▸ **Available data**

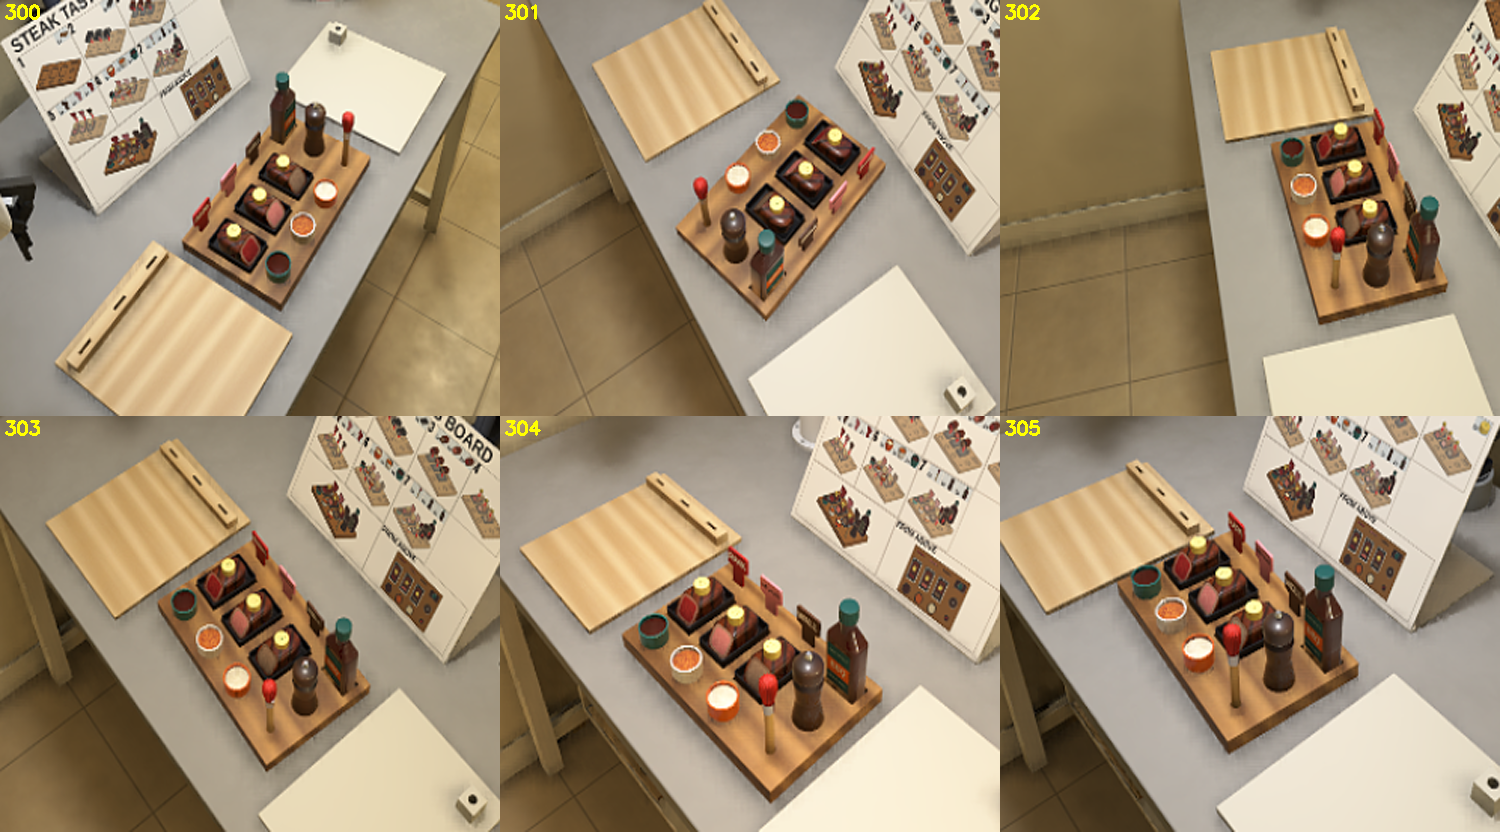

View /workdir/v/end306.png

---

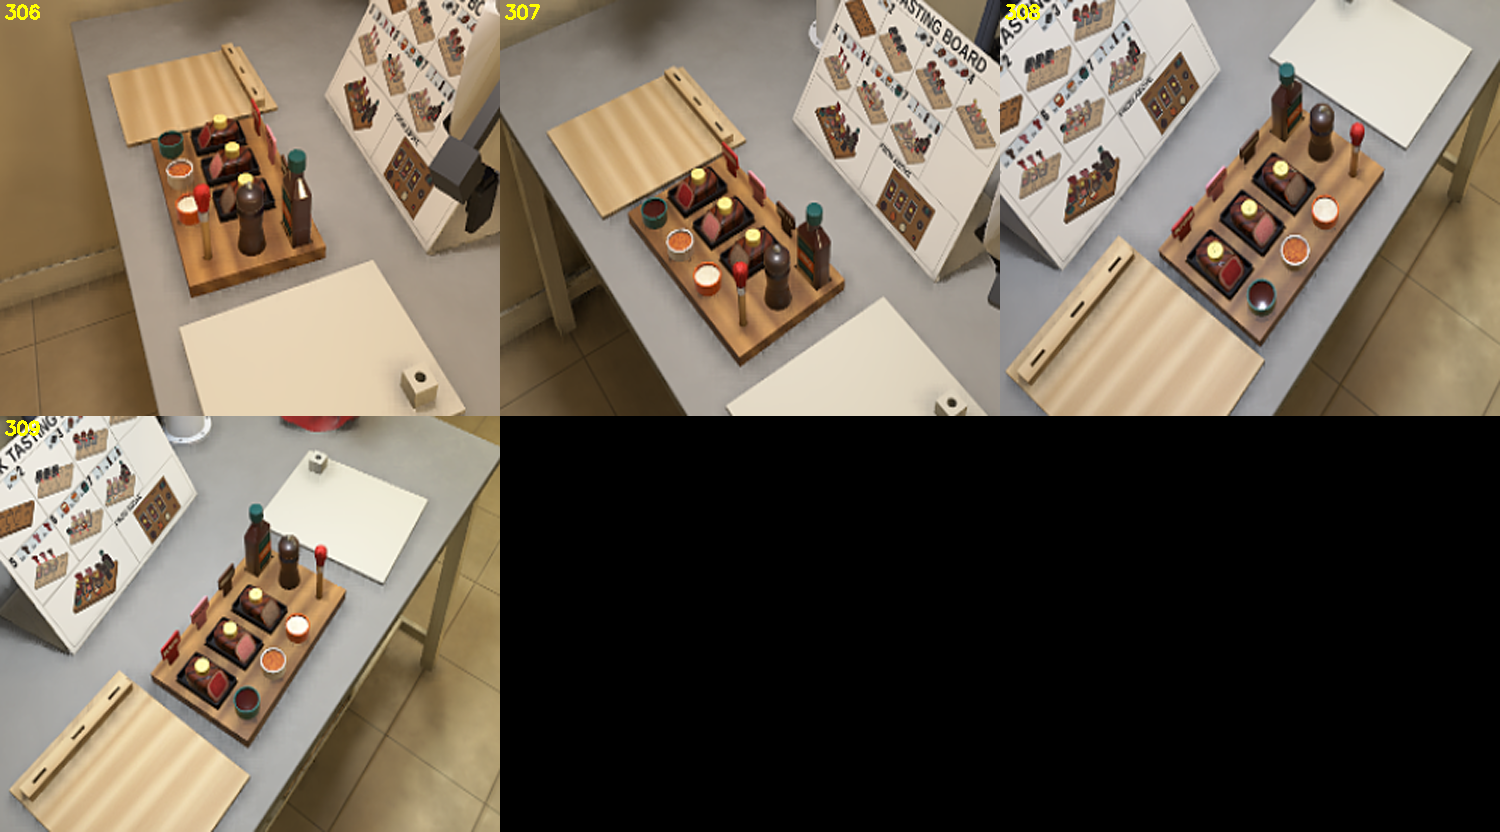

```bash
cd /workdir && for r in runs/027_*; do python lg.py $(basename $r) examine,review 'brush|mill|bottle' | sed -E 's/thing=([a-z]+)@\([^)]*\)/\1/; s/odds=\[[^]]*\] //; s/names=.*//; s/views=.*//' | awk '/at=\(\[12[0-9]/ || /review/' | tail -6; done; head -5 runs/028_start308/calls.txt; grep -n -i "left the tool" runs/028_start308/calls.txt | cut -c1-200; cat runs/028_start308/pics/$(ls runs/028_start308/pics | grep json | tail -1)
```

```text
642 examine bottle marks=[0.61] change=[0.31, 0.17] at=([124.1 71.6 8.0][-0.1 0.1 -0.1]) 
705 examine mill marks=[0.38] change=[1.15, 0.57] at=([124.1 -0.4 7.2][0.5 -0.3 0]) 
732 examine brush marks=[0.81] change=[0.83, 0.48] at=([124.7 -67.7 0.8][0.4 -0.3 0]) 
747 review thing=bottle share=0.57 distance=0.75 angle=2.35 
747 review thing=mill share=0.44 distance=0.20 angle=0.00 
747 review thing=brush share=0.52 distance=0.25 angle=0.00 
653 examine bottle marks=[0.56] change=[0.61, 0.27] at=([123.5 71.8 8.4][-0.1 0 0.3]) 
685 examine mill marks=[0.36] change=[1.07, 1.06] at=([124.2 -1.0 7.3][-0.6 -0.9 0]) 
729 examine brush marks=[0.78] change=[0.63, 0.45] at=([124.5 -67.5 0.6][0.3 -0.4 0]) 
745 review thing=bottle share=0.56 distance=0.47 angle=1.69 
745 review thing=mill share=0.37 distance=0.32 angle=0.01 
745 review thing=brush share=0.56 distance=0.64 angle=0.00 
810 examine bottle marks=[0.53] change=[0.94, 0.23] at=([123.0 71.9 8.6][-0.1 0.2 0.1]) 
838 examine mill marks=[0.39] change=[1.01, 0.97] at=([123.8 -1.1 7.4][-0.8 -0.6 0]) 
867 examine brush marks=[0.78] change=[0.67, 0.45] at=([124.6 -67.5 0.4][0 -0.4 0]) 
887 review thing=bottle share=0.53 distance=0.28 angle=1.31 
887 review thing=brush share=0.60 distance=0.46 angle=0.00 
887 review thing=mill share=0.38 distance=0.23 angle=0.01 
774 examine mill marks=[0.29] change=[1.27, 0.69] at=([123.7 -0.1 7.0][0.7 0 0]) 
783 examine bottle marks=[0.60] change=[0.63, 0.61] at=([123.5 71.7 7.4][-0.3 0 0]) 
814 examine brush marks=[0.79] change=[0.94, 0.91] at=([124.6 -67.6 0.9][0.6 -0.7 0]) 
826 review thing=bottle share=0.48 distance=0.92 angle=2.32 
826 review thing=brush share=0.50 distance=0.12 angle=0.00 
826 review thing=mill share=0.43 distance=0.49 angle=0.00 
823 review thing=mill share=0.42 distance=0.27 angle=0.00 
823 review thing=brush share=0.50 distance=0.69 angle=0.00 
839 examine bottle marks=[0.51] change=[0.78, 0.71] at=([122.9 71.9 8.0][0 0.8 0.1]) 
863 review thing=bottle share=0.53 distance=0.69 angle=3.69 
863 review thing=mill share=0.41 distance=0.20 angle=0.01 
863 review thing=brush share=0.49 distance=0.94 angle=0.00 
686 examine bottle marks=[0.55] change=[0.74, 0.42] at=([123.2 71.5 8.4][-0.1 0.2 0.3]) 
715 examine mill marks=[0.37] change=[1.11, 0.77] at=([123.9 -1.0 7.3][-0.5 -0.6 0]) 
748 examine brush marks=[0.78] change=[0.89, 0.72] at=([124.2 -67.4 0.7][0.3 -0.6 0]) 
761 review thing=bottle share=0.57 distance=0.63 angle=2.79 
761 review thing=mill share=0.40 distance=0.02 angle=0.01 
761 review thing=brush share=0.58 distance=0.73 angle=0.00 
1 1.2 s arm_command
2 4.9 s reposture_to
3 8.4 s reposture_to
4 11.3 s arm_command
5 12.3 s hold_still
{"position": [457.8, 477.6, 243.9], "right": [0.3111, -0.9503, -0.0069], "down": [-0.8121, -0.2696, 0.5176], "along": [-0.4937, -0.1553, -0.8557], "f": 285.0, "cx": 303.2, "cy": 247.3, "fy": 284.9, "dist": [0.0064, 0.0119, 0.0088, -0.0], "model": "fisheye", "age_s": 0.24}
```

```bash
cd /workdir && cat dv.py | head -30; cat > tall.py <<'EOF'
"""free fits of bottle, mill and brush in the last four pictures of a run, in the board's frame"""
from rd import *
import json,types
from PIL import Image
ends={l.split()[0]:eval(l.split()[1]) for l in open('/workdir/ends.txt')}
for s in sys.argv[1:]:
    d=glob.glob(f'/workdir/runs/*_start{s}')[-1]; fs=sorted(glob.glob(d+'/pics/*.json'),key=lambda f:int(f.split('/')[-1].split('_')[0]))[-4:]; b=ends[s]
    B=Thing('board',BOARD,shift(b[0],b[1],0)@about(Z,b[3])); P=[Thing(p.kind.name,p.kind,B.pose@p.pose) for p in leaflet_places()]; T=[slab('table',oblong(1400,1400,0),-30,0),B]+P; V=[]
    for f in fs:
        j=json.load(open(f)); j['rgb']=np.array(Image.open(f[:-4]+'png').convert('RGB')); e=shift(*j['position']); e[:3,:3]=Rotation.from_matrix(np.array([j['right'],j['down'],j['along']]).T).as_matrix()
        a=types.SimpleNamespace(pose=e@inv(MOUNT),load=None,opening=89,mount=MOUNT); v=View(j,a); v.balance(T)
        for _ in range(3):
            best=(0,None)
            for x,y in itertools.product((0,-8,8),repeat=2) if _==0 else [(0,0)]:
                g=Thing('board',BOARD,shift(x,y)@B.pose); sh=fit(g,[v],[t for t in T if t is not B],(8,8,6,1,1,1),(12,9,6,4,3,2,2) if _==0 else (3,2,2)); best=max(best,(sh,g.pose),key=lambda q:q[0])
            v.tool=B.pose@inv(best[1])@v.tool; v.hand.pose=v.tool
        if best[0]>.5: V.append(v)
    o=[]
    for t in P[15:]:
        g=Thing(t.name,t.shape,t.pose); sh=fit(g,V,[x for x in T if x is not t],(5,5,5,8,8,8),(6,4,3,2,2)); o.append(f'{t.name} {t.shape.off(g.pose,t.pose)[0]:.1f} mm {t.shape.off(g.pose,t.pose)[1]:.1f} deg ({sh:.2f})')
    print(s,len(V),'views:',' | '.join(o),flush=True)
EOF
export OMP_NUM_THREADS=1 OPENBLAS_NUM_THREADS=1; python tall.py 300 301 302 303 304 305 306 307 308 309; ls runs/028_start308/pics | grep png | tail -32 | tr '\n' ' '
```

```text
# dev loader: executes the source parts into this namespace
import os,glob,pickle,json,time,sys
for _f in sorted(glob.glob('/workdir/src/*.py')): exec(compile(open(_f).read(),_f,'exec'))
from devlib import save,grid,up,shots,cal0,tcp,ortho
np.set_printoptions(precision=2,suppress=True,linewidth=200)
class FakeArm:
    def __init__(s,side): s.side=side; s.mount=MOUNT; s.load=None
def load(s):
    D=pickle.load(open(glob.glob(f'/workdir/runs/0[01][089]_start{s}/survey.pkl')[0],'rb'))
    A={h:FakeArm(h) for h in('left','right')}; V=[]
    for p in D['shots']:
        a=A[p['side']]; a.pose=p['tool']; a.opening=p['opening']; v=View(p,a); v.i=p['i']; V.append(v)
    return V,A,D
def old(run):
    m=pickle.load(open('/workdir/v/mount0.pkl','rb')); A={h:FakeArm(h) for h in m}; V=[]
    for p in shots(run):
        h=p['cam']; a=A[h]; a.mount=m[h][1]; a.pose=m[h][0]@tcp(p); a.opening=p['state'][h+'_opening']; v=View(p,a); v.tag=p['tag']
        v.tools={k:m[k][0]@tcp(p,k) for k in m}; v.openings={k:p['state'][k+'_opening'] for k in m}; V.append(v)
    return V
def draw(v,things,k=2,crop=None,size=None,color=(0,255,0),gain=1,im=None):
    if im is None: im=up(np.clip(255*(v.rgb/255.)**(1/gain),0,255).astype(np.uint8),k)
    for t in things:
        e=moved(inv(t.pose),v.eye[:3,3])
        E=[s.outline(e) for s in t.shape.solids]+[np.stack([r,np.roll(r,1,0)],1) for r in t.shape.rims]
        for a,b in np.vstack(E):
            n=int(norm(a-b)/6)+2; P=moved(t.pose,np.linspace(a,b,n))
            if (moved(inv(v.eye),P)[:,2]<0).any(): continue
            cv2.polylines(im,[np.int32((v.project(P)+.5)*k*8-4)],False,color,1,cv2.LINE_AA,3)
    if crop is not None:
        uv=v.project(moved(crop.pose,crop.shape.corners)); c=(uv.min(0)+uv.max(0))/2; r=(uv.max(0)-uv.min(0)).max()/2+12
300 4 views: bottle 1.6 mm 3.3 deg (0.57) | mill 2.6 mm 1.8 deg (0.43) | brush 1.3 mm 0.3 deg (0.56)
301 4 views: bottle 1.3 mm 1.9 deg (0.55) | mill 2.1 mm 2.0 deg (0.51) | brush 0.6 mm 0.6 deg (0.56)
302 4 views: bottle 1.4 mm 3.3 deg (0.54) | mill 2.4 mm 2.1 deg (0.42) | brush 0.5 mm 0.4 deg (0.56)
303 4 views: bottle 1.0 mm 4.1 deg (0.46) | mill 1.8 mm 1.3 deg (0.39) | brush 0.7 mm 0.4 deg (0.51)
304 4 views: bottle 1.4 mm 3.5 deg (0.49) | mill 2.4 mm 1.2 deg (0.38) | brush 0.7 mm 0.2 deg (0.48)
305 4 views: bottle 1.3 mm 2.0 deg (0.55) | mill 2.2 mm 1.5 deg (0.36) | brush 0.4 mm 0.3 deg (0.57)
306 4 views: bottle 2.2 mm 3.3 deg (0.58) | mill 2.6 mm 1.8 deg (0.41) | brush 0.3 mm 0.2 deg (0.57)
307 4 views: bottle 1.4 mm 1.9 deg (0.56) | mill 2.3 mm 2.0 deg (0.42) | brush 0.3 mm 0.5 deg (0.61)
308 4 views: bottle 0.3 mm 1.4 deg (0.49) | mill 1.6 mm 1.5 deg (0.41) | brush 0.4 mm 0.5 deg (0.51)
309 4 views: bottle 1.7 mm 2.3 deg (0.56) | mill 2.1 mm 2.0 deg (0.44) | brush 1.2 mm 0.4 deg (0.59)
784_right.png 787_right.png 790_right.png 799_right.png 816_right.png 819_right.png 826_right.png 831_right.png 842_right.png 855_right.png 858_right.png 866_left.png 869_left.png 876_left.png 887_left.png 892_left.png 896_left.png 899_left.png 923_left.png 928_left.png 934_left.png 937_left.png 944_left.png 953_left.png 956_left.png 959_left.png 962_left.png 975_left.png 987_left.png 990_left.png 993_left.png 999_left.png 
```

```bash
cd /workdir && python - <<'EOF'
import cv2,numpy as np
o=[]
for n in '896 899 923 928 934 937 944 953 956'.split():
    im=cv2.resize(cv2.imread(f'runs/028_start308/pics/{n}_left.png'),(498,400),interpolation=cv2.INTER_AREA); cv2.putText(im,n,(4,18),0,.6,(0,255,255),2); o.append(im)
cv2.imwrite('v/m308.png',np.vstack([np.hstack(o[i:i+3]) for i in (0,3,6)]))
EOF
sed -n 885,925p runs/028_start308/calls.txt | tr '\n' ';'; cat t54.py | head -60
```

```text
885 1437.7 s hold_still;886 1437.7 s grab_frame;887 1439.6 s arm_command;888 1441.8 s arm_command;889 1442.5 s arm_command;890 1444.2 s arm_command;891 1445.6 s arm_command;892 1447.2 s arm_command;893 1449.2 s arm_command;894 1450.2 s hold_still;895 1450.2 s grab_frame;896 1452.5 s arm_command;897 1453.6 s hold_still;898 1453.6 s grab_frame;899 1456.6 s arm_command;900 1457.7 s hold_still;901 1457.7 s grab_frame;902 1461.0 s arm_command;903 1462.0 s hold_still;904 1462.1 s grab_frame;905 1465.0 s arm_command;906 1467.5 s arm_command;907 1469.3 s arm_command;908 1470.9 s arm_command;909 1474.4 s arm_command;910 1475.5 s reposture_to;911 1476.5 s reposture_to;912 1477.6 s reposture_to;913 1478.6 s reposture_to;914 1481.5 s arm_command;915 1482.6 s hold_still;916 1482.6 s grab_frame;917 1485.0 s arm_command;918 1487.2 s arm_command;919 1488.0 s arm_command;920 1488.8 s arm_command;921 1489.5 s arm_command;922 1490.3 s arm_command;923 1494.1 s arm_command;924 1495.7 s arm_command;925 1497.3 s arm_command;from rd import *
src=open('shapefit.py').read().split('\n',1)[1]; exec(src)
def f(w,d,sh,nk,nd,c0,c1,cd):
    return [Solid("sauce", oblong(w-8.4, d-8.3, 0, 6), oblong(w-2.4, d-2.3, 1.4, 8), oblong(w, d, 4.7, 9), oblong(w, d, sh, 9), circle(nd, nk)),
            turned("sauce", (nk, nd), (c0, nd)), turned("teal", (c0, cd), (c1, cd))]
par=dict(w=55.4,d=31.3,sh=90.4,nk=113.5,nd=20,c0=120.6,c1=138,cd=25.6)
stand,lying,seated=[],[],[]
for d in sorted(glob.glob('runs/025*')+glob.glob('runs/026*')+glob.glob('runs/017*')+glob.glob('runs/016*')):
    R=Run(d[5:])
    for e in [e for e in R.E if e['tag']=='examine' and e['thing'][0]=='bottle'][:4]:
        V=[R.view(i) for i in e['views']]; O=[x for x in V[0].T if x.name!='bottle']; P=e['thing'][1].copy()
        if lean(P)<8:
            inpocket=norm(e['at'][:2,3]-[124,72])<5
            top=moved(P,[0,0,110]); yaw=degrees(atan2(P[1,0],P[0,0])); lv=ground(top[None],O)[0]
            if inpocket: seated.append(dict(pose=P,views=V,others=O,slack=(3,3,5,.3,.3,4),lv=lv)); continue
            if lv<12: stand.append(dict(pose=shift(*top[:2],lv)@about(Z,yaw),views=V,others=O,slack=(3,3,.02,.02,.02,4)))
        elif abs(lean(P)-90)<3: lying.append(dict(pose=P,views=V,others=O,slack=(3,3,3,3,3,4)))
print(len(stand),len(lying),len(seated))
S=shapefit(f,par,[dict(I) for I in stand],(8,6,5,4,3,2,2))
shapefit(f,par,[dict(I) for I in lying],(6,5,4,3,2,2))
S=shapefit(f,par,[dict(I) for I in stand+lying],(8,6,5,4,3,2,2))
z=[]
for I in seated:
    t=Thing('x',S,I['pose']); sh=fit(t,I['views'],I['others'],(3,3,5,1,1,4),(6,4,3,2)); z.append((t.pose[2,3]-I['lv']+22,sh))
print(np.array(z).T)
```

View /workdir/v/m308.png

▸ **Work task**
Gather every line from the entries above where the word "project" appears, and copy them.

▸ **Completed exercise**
            cv2.polylines(im,[np.int32((v.project(P)+.5)*k*8-4)],False,color,1,cv2.LINE_AA,3)
        uv=v.project(moved(crop.pose,crop.shape.corners)); c=(uv.min(0)+uv.max(0))/2; r=(uv.max(0)-uv.min(0)).max()/2+12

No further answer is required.